A colleague sent me this arXiv paper. The abstract reads:
Elon Musk released Grokipedia on 27 October 2025 to provide an alternative to Wikipedia, the crowdsourced online encyclopedia. In this paper, we provide the first comprehensive analysis of Grokipedia and compare it to a dump of Wikipedia, with a focus on article similarity and citation practices. Although Grokipedia articles are much longer than their corresponding English Wikipedia articles, we find that much of Grokipedia’s content (including both articles with and without Creative Commons licenses) is highly derivative of Wikipedia. Nevertheless, citation practices between the sites differ greatly, with Grokipedia citing many more sources deemed “generally unreliable” or “blacklisted” by the English Wikipedia community and low quality by external scholars, including dozens of citations to sites like Stormfront and Infowars. We then analyze article subsets: one about elected officials, one about controversial topics, and one random subset for which we derive article quality and topic. We find that the elected official and controversial article subsets showed less similarity between their Wikipedia version and Grokipedia version than other pages. The random subset illustrates that Grokipedia focused rewriting the highest quality articles on Wikipedia, with a bias towards biographies, politics, society, and history. Finally, we publicly release our nearly-full scrape of Grokipedia, as well as embeddings of the entire Grokipedia corpus.

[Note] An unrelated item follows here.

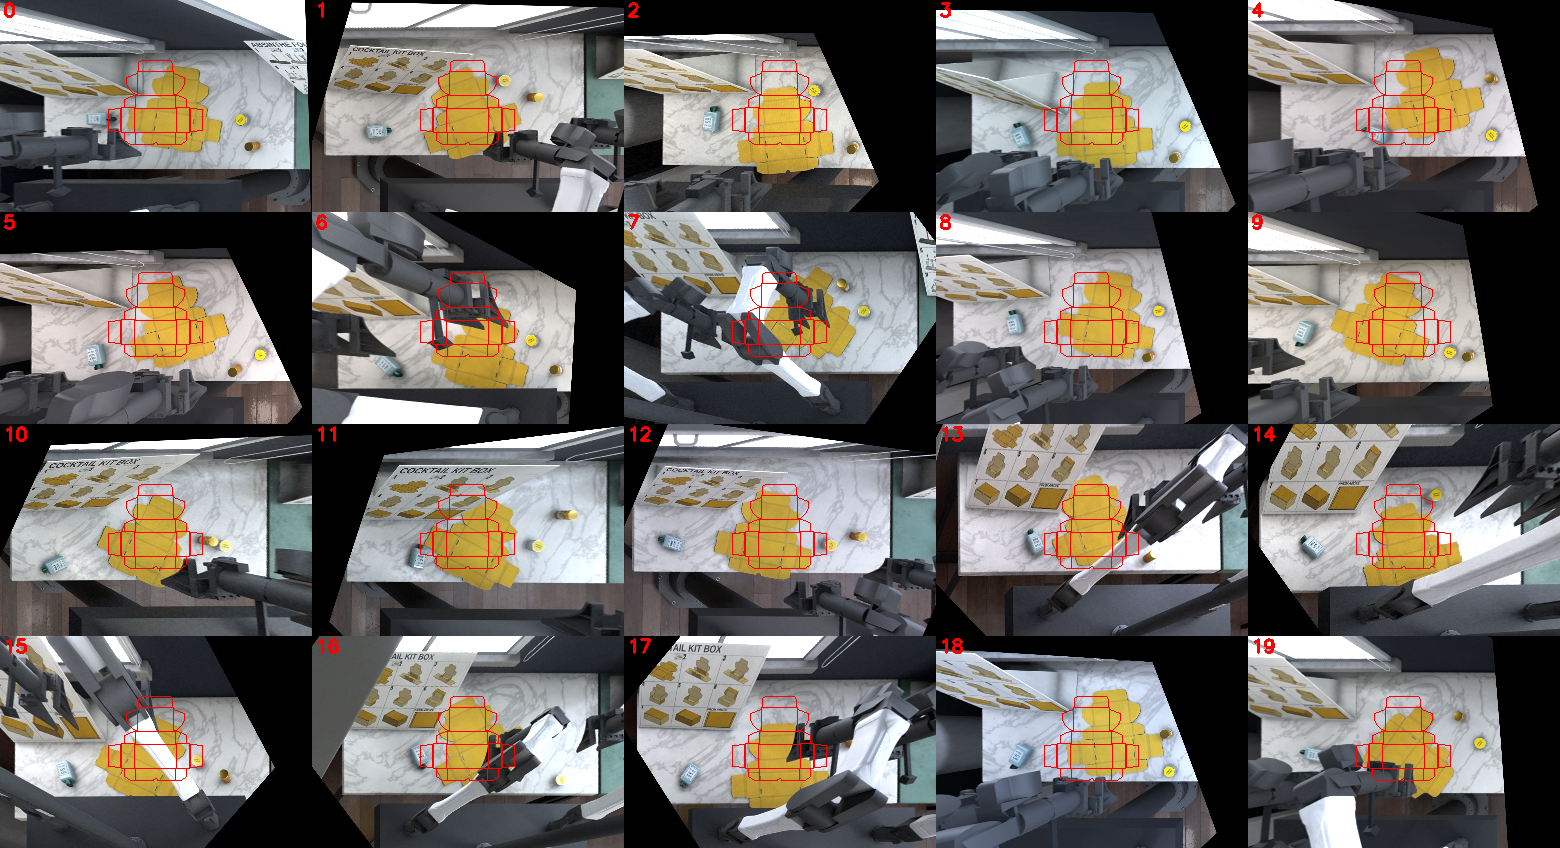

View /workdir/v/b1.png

It’s an interesting paper which shows that much of Muskopedia Grokipedia is just scraped from Wikipedia but some articles have been rewritten to reflect Elon Musk’s fascist attitudes.
Incidentally, the name is derived from Grok, an AI bot for spreading far-right propaganda on Twitter. “Grot” would have been a better name. I have no experience of Grok as I no longer use Twitter and have no intention of looking at Grokipedia either. I imagine it’s probably like Conservapedia, although considerably less (unintentionally) funny.
I remember that I should have posted a reaction to the spineless behaviour of the Royal Society, of which Mr Musk is a Fellow. At the “Unite the Kingdom” march organized by career criminal and racist thug Stephen Yaxley-Lennon (aka Tommy Robinson), Elon Musk made a (remote) contributuion that used violent rhetoric to promote narratives of division and polarisation. This is what his sort will always do. The Royal Society’s response was to issue a lame public statement but take no further action. Musk’s continued presence is a terrible stain on the reputation of the Royal Society.
In the interest of full disclosure I should mention that I do have a Wikipedia page. I’m told I don’t get a mention on Muskopedia. I am grateful for that. Anyway, this paper reminded me to make another donation to Wikipedia. I encourage you to do likewise.